Repotting guide
When & how to repot Rudbeckia 'Pot of Gold' (Rudbeckia hirta 'Pot of Gold')
Also called Pot of Gold black-eyed Susan, gloriosa daisy, black-eyed Susan.
More about rudbeckia 'pot of gold'
About Rudbeckia 'Pot of Gold'
Rudbeckia hirta 'Pot of Gold' · also called Pot of Gold black-eyed Susan, gloriosa daisy · flowering
Rudbeckia hirta 'Pot of Gold' is a compact, free-flowering black-eyed Susan producing large, fully double golden-yellow blooms with no visible central cone. It grows as an annual or short-lived perennial and blooms prolifically from midsummer to autumn. The ASPCA lists Rudbeckia as non-toxic to dogs and cats.
Mature size: 50-70 cm tall, 30-45 cm spread
Watch for — Crown rot: In waterlogged or compacted soil. Ensure sharp drainage and do not overwater established plants.
How to tell rudbeckia 'pot of gold' needs repotting
Repotting on a calendar is less reliable than reading the plant. For rudbeckia 'pot of gold', watch for these signs:
- Roots circling the bottom of the module or pot, or poking out of the drainage holes.
- The seedling dries out within a day and growth has visibly stalled.
- Roots are white and matted in a tight spiral when you tip the plant out.
- It has outgrown its current container for the stage of the season — pot rudbeckia 'pot of gold' on before it becomes hard root-bound.
For the underlying biology of a pot-bound root system and why it stalls a plant, see our guide to spotting and fixing a root-bound plant.
How often to repot rudbeckia 'pot of gold'
Pot on seedlings as they grow; not a perennial repot.
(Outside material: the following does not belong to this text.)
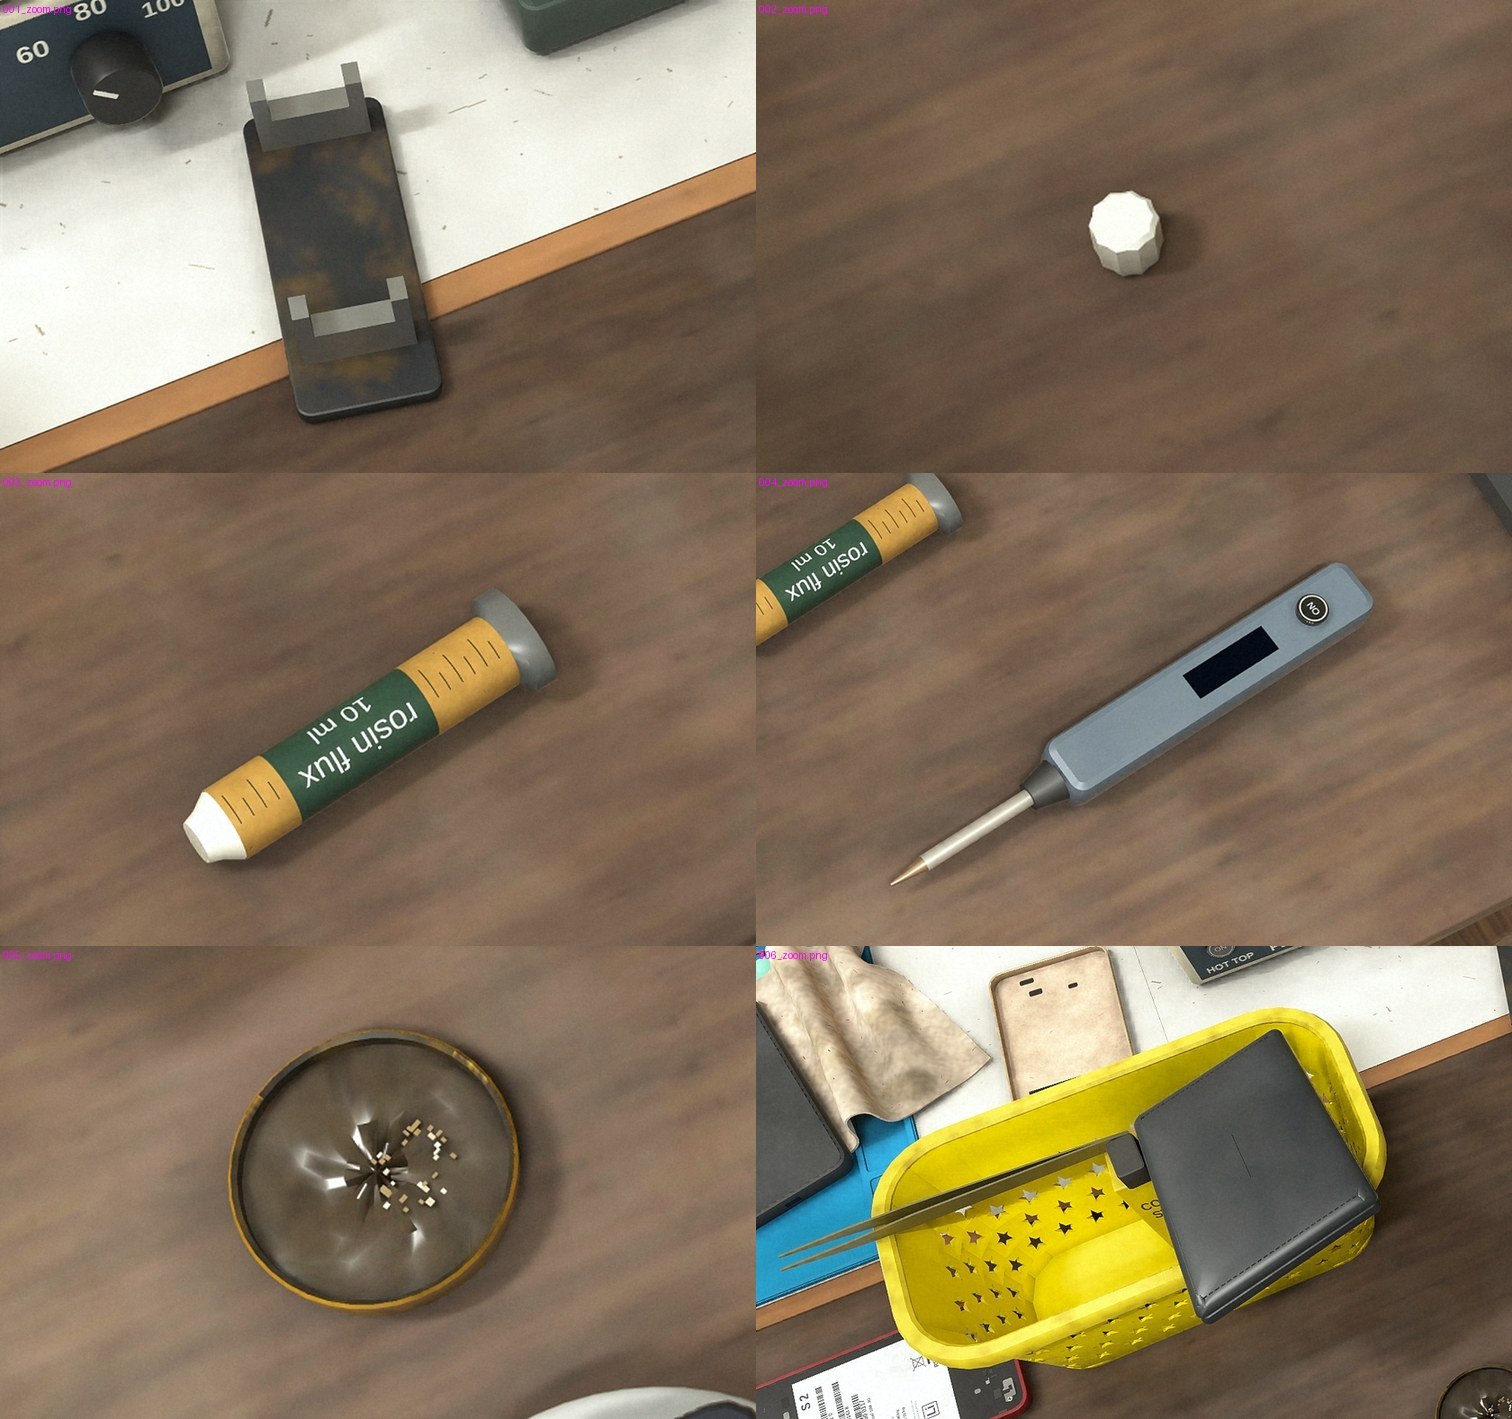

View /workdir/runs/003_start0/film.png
Rudbeckia 'Pot of Gold'is grown for one season, so the question is really “how often to pot on” — keep moving it up before the roots circle. Upright, bushy annual or short-lived perennial.
What size pot to step rudbeckia 'pot of gold' up to
Pot rudbeckia 'pot of gold' on gradually — a seedling jumped straight into a huge pot sits in cold, wet, airless soil and stalls. Step up one or two sizes at a time as the roots fill each container, finishing in a large final pot or the ground. The aim is roots that never circle and never check.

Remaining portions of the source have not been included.